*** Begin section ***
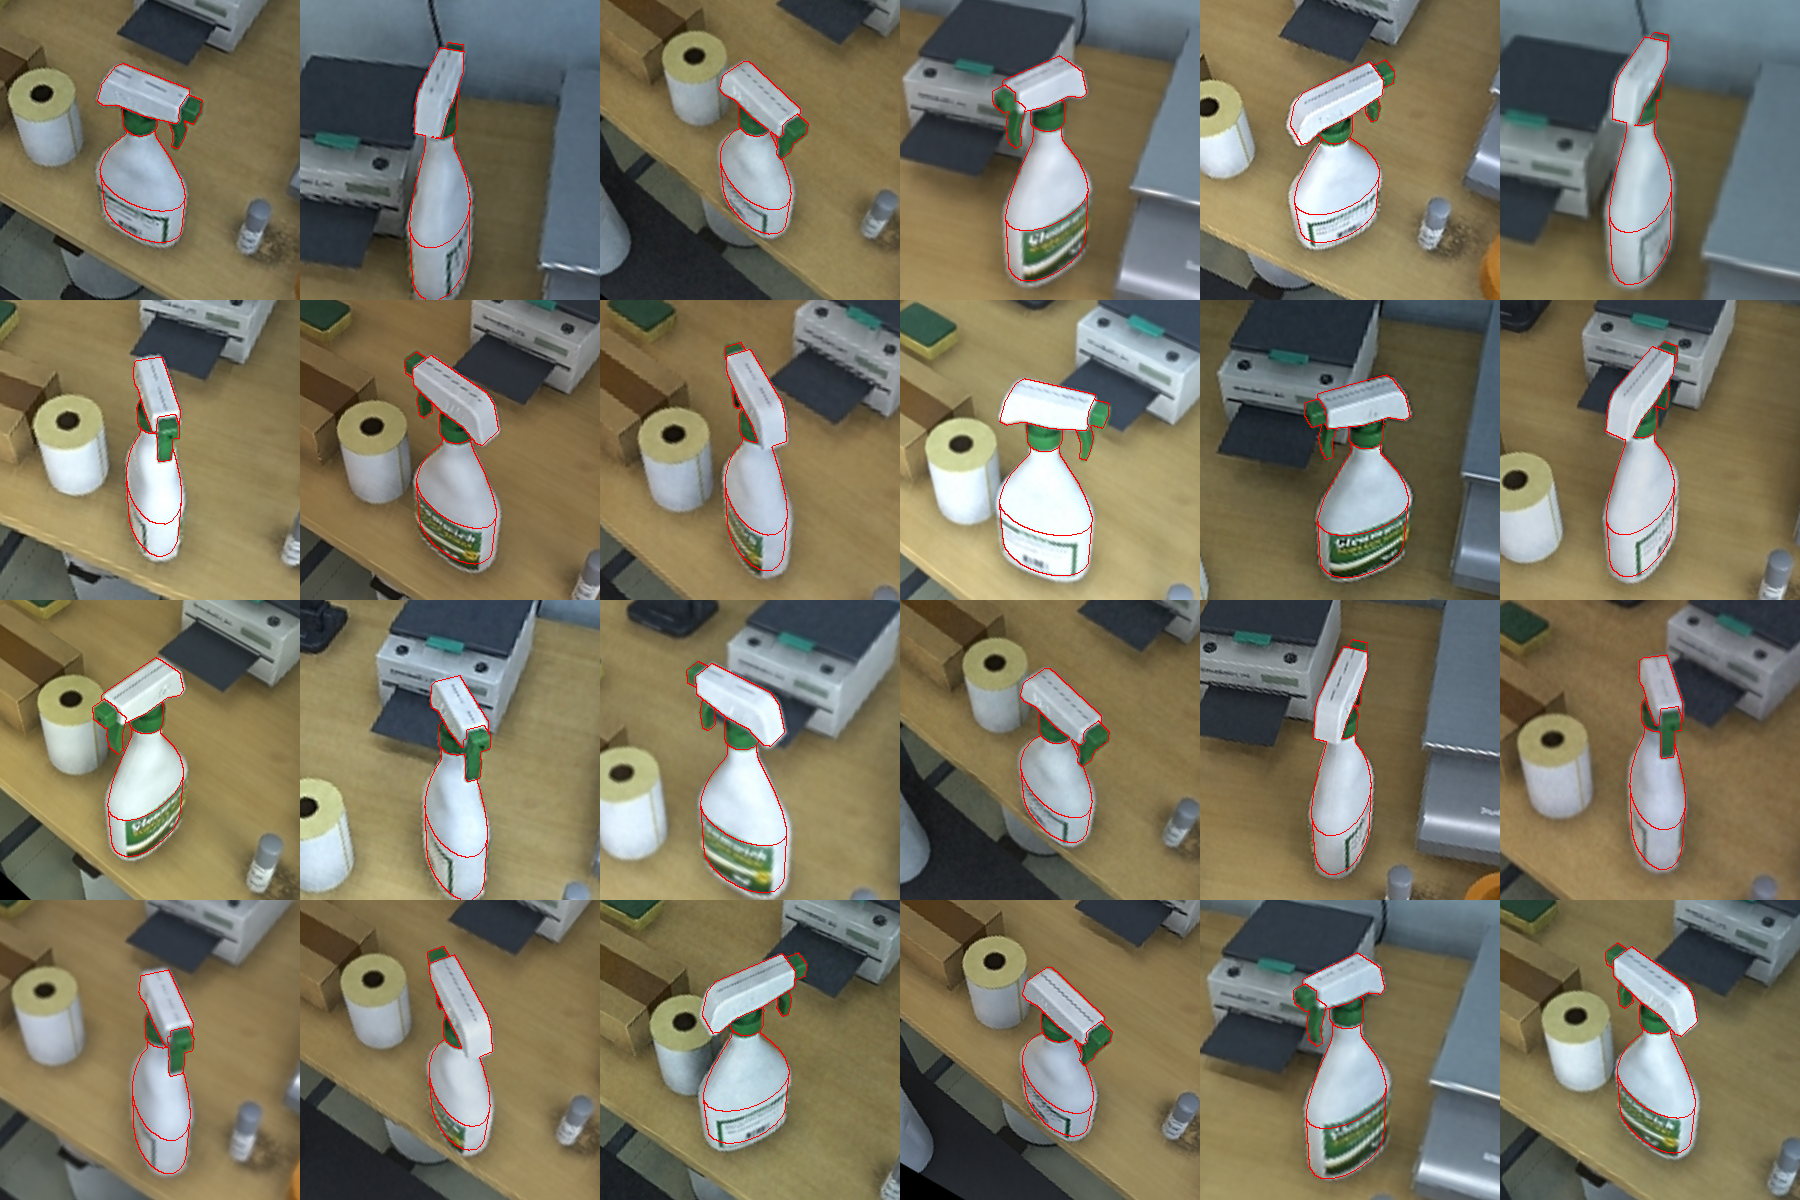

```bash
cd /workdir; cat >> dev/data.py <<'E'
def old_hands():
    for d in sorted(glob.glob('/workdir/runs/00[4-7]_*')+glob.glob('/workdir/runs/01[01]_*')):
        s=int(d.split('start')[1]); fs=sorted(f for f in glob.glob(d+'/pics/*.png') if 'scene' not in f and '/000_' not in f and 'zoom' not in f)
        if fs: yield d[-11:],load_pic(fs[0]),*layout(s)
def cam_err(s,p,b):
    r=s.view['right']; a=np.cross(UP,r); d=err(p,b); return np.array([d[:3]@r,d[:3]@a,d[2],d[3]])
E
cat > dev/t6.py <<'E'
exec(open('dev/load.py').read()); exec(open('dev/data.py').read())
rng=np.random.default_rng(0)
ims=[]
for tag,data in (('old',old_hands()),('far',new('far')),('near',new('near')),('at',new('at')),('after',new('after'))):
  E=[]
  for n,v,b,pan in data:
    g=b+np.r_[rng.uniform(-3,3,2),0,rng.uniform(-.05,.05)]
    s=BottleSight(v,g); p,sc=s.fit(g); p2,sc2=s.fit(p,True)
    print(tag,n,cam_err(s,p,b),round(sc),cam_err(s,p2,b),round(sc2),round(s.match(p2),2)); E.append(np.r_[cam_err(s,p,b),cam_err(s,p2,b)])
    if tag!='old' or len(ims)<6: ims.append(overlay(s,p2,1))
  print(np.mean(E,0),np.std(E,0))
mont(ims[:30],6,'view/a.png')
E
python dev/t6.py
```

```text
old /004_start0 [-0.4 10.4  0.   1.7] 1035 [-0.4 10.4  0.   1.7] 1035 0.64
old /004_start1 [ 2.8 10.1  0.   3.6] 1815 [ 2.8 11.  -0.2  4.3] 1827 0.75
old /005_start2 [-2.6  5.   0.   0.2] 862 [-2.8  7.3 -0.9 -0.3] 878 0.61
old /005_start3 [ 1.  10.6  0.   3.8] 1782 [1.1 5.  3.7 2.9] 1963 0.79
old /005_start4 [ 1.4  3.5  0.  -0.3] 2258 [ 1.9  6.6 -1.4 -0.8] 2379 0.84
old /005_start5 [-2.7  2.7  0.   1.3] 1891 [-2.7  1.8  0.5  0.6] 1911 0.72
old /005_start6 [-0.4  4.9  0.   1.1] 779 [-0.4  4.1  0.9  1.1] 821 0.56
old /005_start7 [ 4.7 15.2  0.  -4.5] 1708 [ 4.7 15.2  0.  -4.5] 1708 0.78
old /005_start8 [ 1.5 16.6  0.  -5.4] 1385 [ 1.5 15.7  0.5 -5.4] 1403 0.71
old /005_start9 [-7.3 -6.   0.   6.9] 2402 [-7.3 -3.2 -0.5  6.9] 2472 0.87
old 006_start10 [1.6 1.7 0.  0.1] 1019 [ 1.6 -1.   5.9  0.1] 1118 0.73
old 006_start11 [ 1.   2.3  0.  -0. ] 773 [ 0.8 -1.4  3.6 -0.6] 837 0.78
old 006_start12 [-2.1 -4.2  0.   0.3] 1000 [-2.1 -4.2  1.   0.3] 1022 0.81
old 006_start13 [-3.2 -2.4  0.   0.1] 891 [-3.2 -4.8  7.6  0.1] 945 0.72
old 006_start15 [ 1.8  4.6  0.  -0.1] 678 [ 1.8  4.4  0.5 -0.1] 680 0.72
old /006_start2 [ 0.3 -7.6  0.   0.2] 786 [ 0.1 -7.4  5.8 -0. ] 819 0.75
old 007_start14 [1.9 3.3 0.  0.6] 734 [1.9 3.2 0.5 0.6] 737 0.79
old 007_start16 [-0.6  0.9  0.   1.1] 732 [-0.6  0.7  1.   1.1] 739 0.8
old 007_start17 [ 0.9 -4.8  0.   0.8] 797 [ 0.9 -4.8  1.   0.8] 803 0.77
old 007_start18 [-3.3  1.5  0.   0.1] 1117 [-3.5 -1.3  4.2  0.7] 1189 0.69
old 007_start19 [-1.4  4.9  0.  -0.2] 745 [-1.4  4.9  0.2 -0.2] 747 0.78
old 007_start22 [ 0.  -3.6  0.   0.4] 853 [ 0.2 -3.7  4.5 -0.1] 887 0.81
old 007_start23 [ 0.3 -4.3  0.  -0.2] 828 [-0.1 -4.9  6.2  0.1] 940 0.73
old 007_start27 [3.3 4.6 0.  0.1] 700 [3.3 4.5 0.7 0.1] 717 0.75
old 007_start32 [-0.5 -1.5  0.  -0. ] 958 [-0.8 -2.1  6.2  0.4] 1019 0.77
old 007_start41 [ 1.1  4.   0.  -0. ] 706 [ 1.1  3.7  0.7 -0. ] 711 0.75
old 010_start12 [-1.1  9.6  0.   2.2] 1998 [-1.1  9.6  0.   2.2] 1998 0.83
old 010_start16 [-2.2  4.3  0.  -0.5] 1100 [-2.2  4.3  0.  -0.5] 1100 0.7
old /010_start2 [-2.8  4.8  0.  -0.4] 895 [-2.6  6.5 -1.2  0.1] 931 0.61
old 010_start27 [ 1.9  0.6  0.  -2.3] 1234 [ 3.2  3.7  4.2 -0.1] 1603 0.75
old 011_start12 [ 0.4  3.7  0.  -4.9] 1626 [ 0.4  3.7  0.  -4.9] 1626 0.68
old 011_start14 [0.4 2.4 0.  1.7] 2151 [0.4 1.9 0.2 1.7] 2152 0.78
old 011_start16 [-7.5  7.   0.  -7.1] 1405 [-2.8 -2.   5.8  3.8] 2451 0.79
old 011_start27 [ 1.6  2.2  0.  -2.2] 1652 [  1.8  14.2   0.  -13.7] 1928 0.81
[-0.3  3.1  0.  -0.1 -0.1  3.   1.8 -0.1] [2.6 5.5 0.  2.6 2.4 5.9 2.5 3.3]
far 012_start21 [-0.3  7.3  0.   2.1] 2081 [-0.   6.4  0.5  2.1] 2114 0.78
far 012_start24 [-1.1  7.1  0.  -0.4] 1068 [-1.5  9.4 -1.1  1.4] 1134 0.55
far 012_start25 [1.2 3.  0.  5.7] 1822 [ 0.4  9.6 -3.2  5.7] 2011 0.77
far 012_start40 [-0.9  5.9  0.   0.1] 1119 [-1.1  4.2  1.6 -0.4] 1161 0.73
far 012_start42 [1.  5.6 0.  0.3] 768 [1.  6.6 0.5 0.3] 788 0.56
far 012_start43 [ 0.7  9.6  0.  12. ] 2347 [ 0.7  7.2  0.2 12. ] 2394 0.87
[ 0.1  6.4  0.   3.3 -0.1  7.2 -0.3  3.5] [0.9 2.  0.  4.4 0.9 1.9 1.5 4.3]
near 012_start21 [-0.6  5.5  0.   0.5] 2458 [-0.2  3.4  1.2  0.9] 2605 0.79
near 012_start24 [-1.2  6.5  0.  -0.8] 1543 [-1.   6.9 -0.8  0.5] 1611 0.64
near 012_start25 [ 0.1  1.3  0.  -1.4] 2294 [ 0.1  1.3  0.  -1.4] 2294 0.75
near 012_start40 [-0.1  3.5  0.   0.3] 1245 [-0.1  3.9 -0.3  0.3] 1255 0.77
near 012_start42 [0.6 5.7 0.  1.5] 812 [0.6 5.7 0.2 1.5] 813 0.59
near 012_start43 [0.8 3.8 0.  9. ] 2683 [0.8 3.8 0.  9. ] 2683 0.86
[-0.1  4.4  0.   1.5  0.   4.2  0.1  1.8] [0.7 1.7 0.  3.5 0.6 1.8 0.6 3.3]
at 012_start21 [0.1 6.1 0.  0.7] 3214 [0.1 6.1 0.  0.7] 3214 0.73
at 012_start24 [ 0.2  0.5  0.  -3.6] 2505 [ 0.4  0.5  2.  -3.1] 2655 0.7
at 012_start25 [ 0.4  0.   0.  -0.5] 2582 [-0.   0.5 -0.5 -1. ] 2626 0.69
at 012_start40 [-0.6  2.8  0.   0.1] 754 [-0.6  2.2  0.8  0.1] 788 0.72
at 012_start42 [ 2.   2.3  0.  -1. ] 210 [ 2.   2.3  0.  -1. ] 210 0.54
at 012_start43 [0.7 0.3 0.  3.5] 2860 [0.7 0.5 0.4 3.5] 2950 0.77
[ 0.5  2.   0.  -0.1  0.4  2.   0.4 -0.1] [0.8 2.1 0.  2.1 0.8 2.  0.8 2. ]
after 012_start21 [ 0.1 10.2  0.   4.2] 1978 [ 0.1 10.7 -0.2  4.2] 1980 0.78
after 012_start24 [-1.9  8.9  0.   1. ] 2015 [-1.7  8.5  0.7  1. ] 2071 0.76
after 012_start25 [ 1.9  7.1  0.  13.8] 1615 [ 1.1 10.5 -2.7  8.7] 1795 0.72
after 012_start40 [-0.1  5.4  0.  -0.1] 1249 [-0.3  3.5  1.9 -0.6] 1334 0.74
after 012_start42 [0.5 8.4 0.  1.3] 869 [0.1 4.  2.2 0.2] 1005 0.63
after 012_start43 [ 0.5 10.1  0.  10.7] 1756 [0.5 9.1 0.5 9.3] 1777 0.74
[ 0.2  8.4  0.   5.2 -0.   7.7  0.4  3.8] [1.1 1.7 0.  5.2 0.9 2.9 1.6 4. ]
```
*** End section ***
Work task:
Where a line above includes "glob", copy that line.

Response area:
    for d in sorted(glob.glob('/workdir/runs/00[4-7]_*')+glob.glob('/workdir/runs/01[01]_*')):
        s=int(d.split('start')[1]); fs=sorted(f for f in glob.glob(d+'/pics/*.png') if 'scene' not in f and '/000_' not in f and 'zoom' not in f)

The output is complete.